SPHINCTER ENSEMBLE – Harrodian event # 1
Si vous avez été ados dans les années 70, ne cherchez même pas à vous souvenir si vous avez entendu parler de Sphincter Ensemble. Cette formation a eu beau enregistrer l’équivalent d’un album en 1972, ce travail n’a jamais été transféré sur disque et commercialisé à l’époque, faisant de Sphincter Ensemble un des secrets les mieux gardés des Seventies. Enfin, c’est surtout un secret qui intéressera les amateurs de musique expérimentale et improvisée, de jazz fusion avant-gardiste ou de prog électronique carrément à l’Ouest.
L’histoire de ce projet n’est pas très longue à raconter, ni dans ses prémisses, ni dans sa conclusion. Le 2 janvier 1972, une demi-douzaine de musiciens se réunissent au Harrodian Club de Barnes, quartier du sud-ouest londonien, et enregistrent sans aucun plan préétabli ni répétition préalable une gigantesque jam, sans structure, sans début et sans fin. Un des types a enregistré le truc, mis les bandes dans un tiroir et le tout a été soigneusement oublié pendant quarante ans.
L’homme à l’origine de ce coup de main est Trevor Morals, un batteur qui réunit par téléphone quelques musiciens n’ayant aucun lien particulier entre eux. Peter J. Robinson est un claviériste qui a joué dans Quatermass, excellent groupe heavy prog dans lequel on trouvait également John Gustafson à la basse. Ce dernier est également dans le projet et son énorme talent va véritablement créer le ciment rythmique qui sous-tend les morceaux du Sphincter Ensemble. De la bande, Gustafson est le membre le plus connu. Ayant débuté dans les années 60 au sein des Merseybeats, Gustafson a gagné ses galons dans Quatermass, puis le colérique Hard Stuff avant de passer brièvement chez Roxy Music et collaborer avec Ian Gillan de Deep Purple lorsque celui-ci se lance dans une carrière solo au milieu des années 70.
On trouve également Tony Walmsley (guitare), Martyn Ford (cuivres), Anne Odell (claviers) et Paul Buckmaster (violoncelle). Les musiciens se retrouvent au Harrodian Club le 2 janvier 1972, déballent le matériel, s’installent en cercle et commencent à jouer, sans la moindre directive. Tout se fait à l’instinct, au pifomètre. L’équipe s’engouffre d’entrée de jeu dans une longue divagation jazz prog, croisant Soft Machine et le Mahavishnu Orchestra.

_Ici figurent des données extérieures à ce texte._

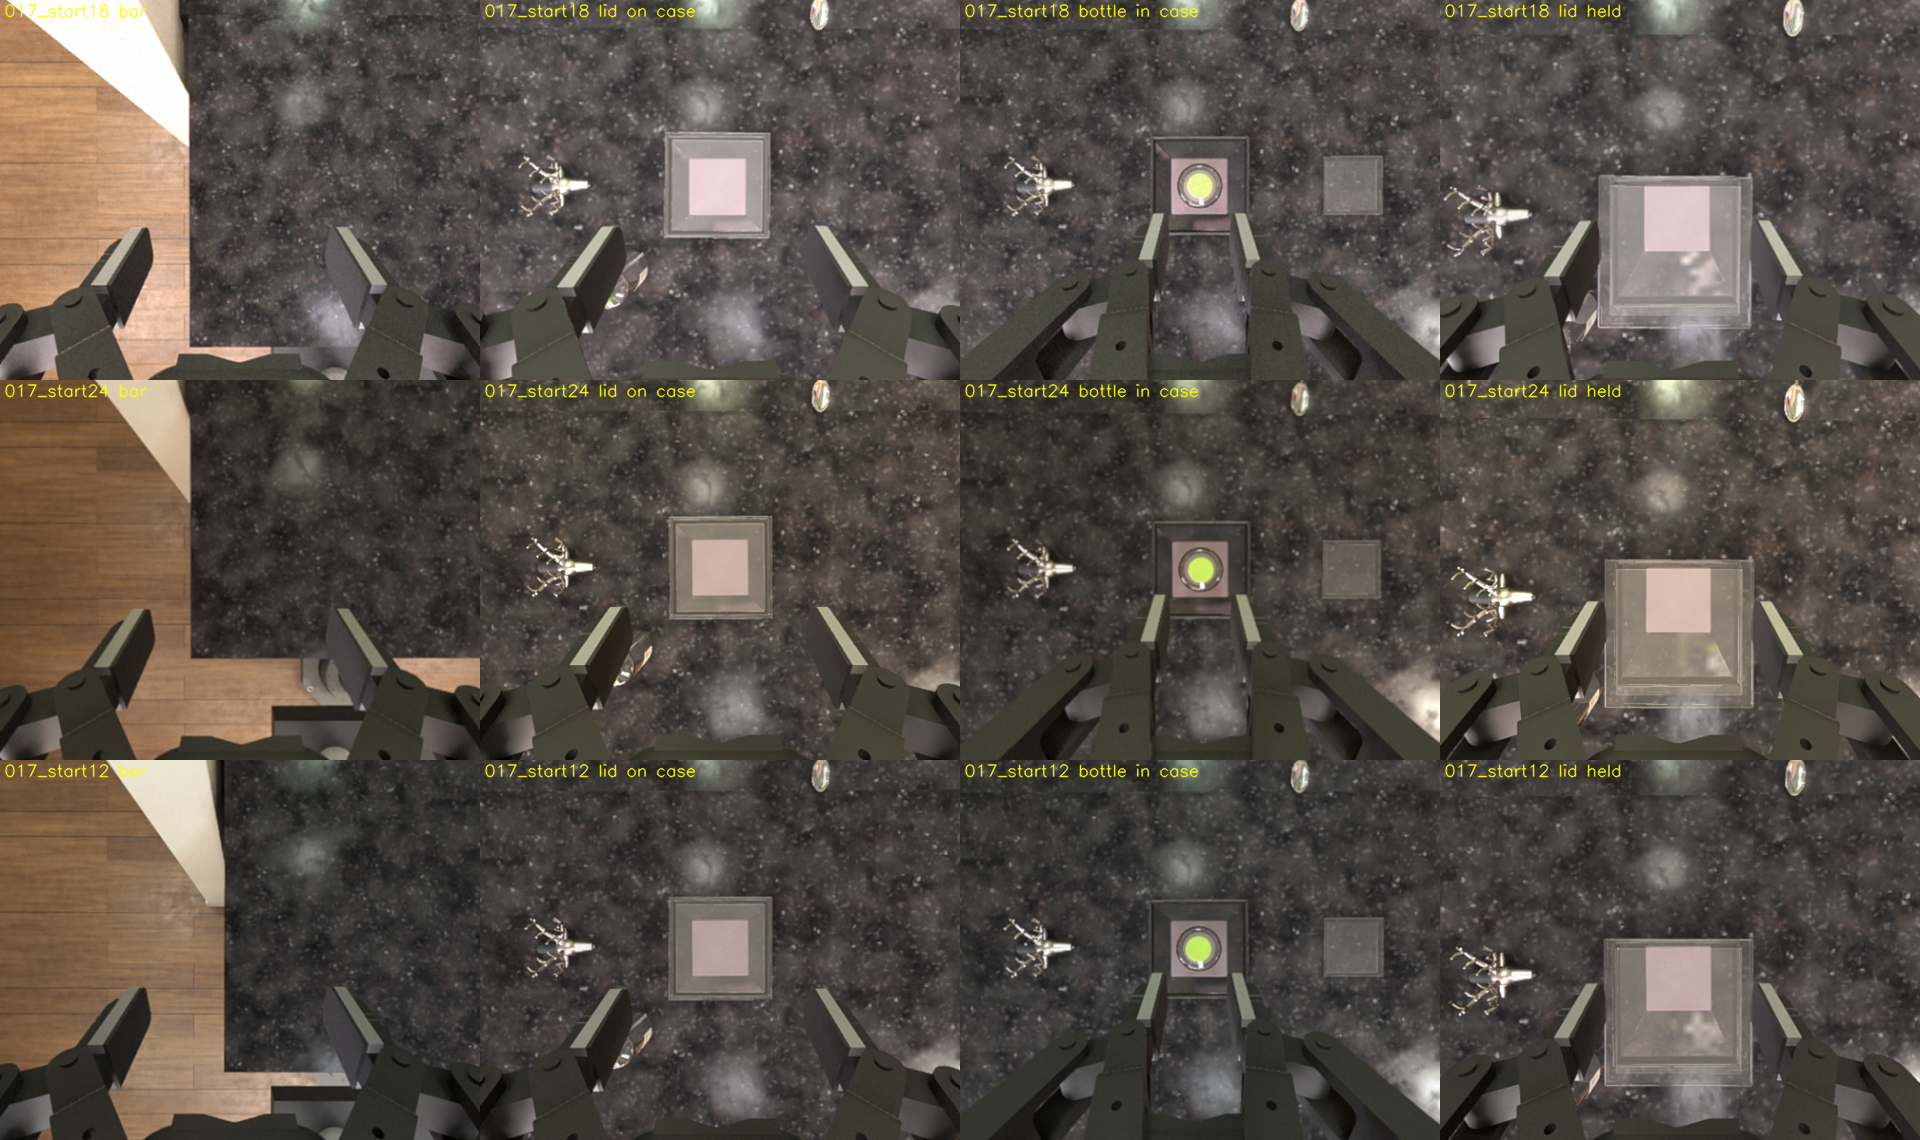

La basse élastique et virevoltante de John Gustafson, associée à la batterie de Trevor Morals, tisse un flot rythmique ondulant et capricieux. Le clavier réagit sur cette base avec des tressages tout en groove jazzy, tandis que le violoncelle vient se fracasser par petites touches sèches sur cet assemblage hétéroclite.
Tous les morceaux sont intitulés « Event » (« Event # 1 », « Event # 2 », etc.), avec un sous-titre délirant pour chacun d’entre eux (genre « Freen-Josp », « Sylvian interlude in a petunia patch », « Mortlake mootch » ou « Prelude before a cuppa »). Ce dernier sous-titre fait référence à la tasse de thé que les musiciens ont prise à l’issue de ce voyage débridé de près de trois quarts d’heure. Une pause bien méritée à laquelle on aura aussi droit après écoute de cet exercice purement expérimental, principalement recommandé aux audacieux du son. Car les amateurs de jolies structures bien propres et bien organisées vont avoir un sérieux mal à se dépêtrer dans ces circonvolutions fumeuses et astronautiques.
Mais il aurait été cependant injuste qu’un tel travail restât enterré dans les couloirs de l’oubli et il faut remercier la maison Esoteric Recordings qui présente ici en exclusivité mondiale et pour la première fois cet enregistrement exhumé et digitalisé qui apporte une nouvelle preuve que la musique pop et rock des années 70 n’avait pas de limite et ne reculait devant rien.